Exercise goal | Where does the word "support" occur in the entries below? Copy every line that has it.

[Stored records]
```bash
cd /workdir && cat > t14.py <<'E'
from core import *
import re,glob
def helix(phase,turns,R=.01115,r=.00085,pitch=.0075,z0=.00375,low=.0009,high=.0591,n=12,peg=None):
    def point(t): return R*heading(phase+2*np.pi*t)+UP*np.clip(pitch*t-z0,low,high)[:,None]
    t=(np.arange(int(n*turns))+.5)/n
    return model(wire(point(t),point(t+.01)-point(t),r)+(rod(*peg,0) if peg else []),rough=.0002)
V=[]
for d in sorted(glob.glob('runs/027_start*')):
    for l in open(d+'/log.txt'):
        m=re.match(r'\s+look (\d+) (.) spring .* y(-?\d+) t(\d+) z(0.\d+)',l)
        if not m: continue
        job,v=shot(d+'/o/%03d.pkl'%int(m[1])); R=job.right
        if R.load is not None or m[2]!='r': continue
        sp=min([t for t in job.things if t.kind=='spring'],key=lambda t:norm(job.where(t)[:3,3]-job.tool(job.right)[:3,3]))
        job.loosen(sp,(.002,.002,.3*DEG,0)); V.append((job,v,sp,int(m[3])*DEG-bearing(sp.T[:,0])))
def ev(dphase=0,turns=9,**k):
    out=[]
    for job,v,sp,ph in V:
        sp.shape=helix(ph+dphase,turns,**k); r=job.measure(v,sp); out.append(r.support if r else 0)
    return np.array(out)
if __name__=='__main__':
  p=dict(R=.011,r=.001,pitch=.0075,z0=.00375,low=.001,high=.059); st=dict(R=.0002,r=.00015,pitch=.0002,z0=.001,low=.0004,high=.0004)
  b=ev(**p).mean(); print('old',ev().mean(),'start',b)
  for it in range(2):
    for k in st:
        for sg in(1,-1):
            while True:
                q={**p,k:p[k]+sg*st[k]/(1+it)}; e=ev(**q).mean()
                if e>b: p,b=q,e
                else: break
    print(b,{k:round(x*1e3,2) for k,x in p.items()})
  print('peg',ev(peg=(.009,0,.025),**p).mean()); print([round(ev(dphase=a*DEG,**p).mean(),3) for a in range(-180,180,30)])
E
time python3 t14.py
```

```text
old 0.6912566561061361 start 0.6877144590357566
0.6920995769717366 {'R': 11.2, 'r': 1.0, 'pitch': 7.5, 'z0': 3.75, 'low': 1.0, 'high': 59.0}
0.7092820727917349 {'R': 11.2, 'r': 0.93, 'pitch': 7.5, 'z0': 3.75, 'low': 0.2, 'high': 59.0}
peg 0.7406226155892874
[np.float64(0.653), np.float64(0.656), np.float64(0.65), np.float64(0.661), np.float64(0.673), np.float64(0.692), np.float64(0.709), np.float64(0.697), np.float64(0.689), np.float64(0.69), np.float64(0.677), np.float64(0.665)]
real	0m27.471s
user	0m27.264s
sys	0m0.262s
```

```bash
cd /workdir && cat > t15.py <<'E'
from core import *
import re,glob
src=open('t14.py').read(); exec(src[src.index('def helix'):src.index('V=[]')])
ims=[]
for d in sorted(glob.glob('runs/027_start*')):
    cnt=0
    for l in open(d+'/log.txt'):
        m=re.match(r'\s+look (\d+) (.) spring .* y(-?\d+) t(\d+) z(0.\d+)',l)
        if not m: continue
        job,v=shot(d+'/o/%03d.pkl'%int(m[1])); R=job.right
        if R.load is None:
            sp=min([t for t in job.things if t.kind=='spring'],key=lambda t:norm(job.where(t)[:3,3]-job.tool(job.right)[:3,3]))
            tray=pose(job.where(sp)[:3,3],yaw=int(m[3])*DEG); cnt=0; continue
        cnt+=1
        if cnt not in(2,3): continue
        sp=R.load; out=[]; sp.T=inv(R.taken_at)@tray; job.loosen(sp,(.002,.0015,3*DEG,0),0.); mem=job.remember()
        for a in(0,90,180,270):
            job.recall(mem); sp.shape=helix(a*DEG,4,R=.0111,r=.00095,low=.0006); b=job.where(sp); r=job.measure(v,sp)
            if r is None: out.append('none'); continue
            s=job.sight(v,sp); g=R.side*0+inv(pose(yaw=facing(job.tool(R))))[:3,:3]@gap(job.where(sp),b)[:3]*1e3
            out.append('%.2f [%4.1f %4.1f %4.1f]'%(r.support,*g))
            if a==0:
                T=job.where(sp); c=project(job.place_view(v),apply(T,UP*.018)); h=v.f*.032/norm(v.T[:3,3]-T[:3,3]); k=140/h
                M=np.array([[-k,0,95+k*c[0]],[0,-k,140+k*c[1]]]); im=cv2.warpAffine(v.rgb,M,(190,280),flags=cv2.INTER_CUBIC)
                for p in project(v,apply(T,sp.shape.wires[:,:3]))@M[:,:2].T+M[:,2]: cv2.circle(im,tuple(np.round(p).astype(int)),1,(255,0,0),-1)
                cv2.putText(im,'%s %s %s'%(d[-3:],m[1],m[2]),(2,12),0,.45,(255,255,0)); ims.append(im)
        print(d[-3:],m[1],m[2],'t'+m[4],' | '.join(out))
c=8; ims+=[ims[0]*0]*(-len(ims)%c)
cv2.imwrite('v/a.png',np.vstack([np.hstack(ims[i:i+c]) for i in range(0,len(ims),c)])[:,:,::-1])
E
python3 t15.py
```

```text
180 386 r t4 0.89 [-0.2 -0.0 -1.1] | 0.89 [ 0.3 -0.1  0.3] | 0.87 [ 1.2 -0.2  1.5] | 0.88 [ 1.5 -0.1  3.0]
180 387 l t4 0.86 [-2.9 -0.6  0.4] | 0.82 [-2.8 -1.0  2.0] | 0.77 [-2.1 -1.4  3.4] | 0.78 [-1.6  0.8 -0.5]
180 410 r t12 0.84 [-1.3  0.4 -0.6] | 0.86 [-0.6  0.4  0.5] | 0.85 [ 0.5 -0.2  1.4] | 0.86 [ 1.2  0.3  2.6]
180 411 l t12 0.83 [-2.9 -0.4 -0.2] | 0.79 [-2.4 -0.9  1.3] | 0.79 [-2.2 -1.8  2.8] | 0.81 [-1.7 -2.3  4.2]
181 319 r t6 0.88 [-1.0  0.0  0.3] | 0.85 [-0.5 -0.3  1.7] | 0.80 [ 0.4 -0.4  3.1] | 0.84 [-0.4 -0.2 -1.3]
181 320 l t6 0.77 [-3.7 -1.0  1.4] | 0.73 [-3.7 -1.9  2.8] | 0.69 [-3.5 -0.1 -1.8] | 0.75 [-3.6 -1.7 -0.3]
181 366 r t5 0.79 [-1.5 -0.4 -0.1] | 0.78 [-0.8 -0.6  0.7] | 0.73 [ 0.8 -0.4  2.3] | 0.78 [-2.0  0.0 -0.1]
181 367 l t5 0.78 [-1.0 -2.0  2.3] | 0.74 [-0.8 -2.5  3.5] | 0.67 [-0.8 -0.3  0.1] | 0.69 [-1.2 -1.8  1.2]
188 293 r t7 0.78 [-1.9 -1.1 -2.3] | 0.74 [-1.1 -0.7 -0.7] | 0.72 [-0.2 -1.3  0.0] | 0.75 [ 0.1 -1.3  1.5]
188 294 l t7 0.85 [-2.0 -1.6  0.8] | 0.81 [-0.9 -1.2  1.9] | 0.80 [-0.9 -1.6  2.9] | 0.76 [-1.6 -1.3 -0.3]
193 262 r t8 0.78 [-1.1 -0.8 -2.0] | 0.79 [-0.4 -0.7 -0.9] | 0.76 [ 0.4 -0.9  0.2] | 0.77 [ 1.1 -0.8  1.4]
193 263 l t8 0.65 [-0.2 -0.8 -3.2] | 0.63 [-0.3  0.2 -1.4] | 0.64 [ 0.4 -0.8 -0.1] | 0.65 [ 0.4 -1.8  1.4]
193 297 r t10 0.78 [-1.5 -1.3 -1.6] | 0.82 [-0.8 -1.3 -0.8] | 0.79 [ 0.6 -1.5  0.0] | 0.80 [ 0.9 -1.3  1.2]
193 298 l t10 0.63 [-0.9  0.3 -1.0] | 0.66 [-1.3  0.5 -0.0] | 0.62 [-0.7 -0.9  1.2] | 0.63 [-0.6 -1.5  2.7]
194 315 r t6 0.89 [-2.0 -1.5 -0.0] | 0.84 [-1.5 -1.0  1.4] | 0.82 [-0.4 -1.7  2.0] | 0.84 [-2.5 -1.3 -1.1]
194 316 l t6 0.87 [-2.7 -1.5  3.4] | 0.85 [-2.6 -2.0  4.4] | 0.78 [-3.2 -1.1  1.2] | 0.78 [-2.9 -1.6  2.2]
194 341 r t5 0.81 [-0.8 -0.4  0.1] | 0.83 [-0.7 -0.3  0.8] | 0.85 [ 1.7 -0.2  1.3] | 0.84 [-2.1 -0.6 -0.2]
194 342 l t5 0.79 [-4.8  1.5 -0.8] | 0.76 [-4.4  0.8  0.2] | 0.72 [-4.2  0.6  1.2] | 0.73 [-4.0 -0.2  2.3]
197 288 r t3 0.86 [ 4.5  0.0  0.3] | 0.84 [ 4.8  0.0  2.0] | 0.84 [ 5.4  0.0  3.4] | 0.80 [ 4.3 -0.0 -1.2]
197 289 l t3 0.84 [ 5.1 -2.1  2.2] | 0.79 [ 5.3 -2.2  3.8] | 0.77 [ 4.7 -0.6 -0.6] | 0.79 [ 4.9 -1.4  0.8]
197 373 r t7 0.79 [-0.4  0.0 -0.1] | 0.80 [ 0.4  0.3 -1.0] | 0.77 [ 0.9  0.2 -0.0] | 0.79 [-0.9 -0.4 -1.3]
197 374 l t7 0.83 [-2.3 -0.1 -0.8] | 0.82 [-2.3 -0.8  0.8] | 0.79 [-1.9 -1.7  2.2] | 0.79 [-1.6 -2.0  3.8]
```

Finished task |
        sp.shape=helix(ph+dphase,turns,**k); r=job.measure(v,sp); out.append(r.support if r else 0)
            out.append('%.2f [%4.1f %4.1f %4.1f]'%(r.support,*g))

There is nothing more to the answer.